Che la luce di Cristo vi illumini sempre!

TACERE SU DIO E’ LODEVOLE SEGNO DI UMILTA’ *
Secondo me, umile non è colui che parla con misura di Dio: colui che sa dire alcune cose, trattenersi su altre, ammettere la sua ignoranza su certi temi; colui che cede la parola a chi ne ha il compito, che ammette che ci sia qualcuno più ispirato di lui dallo Spirito Santo e più progredito nella contemplazione. È vergognoso rifiutare un modo di vestire e un tenore di vita più elevato e assumerne uno più semplice, fare mostra di umiltà e di consapevolezza della propria debolezza con calli alle ginocchia, lacrime a fiotti,e, ancora, digiuni, veglie, sonni fatti a terra, fatiche a tutti i tipi di pena, ed essere poi dei tiranni autoritari quando si parla di Dio, non cedere il posto assolutamente a nessuno, essere superbo più di un dottore della legge. In questo campo l’umiltà comporta, insieme, con la gloria anche la sicurezza. [...] Io non ti esorto a tacere, uomo sapientissimo, ma a non comportarti in modo rissoso; non ti invito a nascondere la verità, ma a non insegnarla in contrasto con la legge. “Se hai una parola di intelligenza, rispondi” – dice la Scrittura – “e nessuno te lo impedirà; altrimenti metti un laccio alle tue labbra”. Quanto meglio questo testo si adatta a quelli che sono pronti a insegnare! Infatti, se è il momento giusto, allora insegna, se no, frena la lingua e apri le orecchie. Occupati delle cose divine, ma rimanendo entro i limiti. Pronuncia le parole dello Spirito e, se è possibile, niente altro; pronunciale più spesso di quanto prendi fiato – infatti, è bello e divino essere sempre spronati a Dio ricordandosi delle cose divine –, ma pensando alle cose che ti sono state prescritte. Non ti occupare eccessivamente della natura del Padre, dell’esistenza dell’Unigenito, della gloria e della potenza dello Spirito, della divinità e dello splendore delle tre Persone, della natura indivisibile, della confessione, della gloria e della speranza dei fedeli. Tienti stretto alle parole con le quali sei stato nutrito: il discorso sia dei più saggi. [...] La tua prontezza arrivi fino alla confessione di fede, se mai ti viene richiesta; per ciò che è al di là di essa, sii più timido.
* s. Gregorio il Teologo (di Nazianzo)

Il Cristiano è un uomo che attende. Il Signore ci dice nel Vangelo: “Tenete sempre la cintura ai fianchi e le lampade accese; siate simili a quei servi che attendono il padrone, che ritorna dalle nozze, per aprirgli al momento che verrà e busserà” (Lc 12, 35-36)

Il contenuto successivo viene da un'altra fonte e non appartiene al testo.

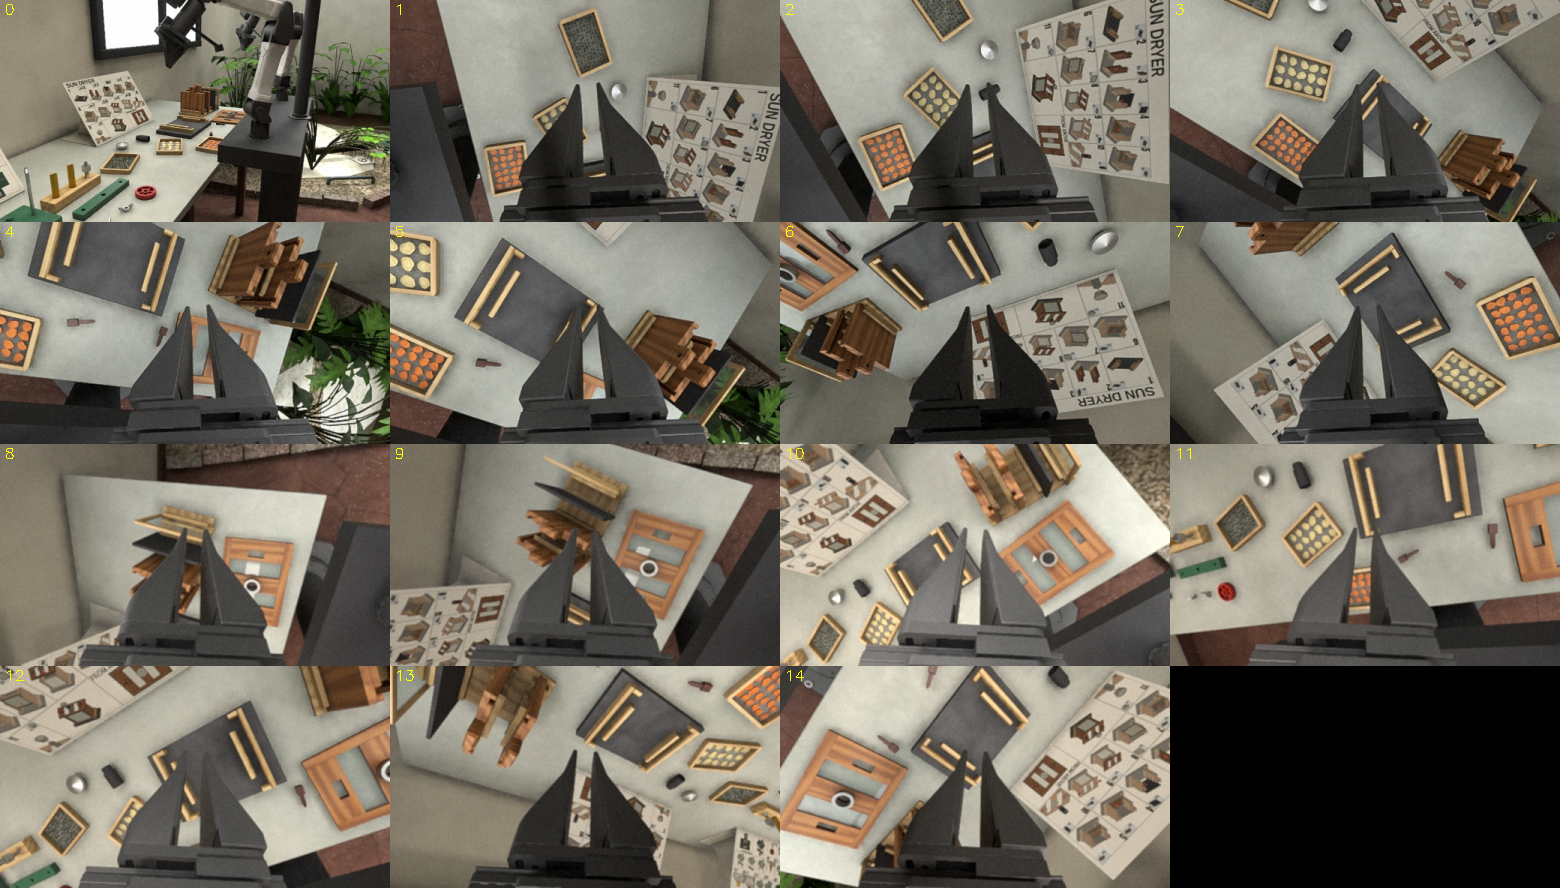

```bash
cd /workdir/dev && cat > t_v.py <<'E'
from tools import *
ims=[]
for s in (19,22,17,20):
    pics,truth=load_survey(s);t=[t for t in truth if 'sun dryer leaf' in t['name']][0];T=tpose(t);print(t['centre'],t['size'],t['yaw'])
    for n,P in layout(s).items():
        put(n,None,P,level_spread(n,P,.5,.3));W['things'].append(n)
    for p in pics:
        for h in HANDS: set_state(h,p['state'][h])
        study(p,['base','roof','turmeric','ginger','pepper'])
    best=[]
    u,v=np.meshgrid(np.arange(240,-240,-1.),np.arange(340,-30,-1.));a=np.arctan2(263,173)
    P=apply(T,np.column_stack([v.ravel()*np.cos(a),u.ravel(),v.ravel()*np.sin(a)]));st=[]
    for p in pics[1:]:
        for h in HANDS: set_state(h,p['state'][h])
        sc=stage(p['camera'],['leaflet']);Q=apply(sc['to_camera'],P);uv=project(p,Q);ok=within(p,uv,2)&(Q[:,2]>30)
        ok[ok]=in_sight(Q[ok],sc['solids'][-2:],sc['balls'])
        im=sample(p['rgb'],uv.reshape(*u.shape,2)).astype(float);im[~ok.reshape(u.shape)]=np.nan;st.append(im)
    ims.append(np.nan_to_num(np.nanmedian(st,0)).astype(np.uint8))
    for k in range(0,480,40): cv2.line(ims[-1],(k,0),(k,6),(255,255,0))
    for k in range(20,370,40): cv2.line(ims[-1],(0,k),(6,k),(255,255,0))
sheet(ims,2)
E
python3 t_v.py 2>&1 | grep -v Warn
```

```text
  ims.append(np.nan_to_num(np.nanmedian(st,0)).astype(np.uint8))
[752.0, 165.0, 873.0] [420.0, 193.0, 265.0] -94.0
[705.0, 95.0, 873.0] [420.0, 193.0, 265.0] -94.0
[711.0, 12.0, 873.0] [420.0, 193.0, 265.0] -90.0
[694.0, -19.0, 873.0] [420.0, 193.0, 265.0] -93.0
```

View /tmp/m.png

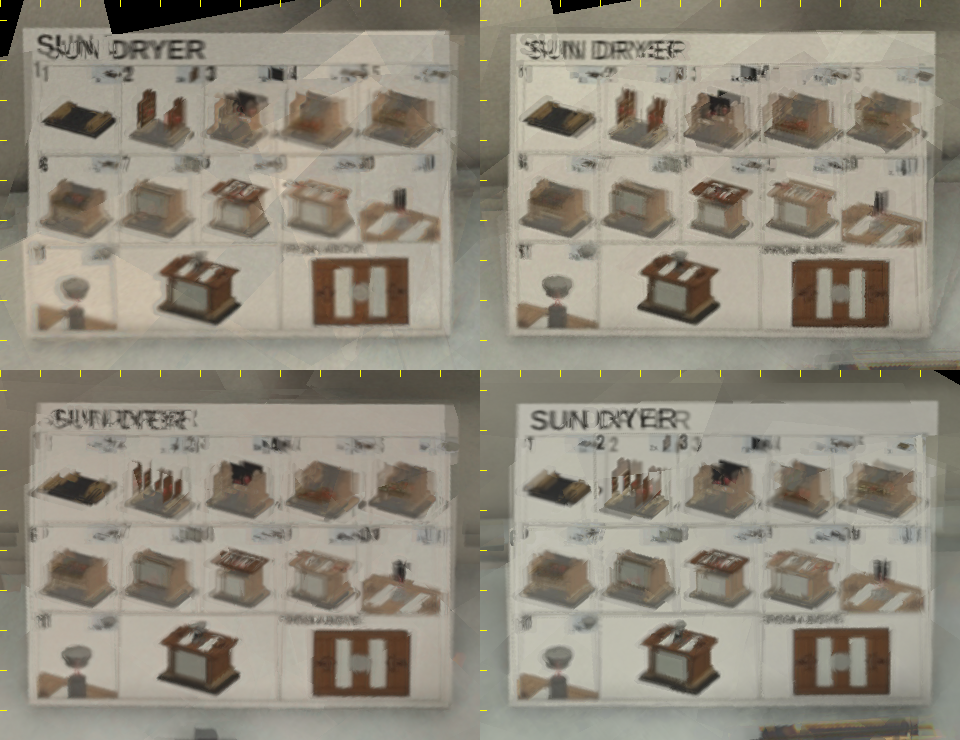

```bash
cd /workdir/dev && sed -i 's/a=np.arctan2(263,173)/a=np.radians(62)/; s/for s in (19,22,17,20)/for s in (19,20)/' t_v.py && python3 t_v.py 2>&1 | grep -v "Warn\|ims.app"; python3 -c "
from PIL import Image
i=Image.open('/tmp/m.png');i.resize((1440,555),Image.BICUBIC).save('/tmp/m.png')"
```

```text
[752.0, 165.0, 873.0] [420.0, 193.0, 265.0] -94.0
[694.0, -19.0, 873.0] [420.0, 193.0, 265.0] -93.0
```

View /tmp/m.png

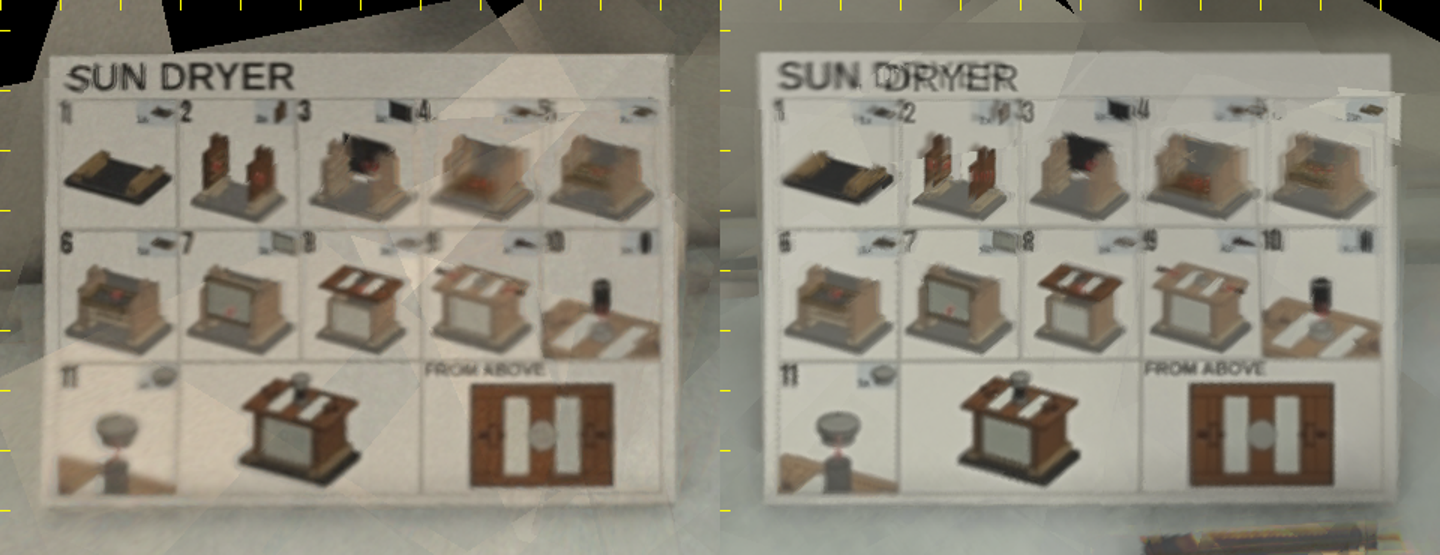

Un soldato chiese a un anziano se Dio avrebbe perdonato un peccatore. Ed egli gli disse: Dimmi, caro, se il tuo mantello è lacero lo getterai via? Il soldato rispose dicendo: No, lo rammenderò e lo rimetterò addosso. L'anziano gli disse: Se tu ti prendi cura del tuo mantello, vuoi che Dio non sia misericordioso con te che sei la sua immagine?

Quando perdi la pace?
Quando pensi, anche per un attimo,
di aver fatto qualcosa di buono;
quando ti credi migliore del fratello;
quando giudichi qualcuno (cf. Mt 7,1‑5);
quando rimproveri senza dolcezza
e senza amore;
quando mangi molto;
quando preghi senza zelo.
(s. Silvano del monte Athos)

L'arcivescovo Teofilo si recò un giorno al Monte di Nitria e l'abate del Monte gli venne incontro. «Abba», gli chiese l'arcivescovo, «che hai trovato di più vantaggioso in questa via?». L'anziano rispose: «Accusarmi e riprendermi senza tregua». «Non vi è in effetti, altra via», replicò l'arcivescovo.